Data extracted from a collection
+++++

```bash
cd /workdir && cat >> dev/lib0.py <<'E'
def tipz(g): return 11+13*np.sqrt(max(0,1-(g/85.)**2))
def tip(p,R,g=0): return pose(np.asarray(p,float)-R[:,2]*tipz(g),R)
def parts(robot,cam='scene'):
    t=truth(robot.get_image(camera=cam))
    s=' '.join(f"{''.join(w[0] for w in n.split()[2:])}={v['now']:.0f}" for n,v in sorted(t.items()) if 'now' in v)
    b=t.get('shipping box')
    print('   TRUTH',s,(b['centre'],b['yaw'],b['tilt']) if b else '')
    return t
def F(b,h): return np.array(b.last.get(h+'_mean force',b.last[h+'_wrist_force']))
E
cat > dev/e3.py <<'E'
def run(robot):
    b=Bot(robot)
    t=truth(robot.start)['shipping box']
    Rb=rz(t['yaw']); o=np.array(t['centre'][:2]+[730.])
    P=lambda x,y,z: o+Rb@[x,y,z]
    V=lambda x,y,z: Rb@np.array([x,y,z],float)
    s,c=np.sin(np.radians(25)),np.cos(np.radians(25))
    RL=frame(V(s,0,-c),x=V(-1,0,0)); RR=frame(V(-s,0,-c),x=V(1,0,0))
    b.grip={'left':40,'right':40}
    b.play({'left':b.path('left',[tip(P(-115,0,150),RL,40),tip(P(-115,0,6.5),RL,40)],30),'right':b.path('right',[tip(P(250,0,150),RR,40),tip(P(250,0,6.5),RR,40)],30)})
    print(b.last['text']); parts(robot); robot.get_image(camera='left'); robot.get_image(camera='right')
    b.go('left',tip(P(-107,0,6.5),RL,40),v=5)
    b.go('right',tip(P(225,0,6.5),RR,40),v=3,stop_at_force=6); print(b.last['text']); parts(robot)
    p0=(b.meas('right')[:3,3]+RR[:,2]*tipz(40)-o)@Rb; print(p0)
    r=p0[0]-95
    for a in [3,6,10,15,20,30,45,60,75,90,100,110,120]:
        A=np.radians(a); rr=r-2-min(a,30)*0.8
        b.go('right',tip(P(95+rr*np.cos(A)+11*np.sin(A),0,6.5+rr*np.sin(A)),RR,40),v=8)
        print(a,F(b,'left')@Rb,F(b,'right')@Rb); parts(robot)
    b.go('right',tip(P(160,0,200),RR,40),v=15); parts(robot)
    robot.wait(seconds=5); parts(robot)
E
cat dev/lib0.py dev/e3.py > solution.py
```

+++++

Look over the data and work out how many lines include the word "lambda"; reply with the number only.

2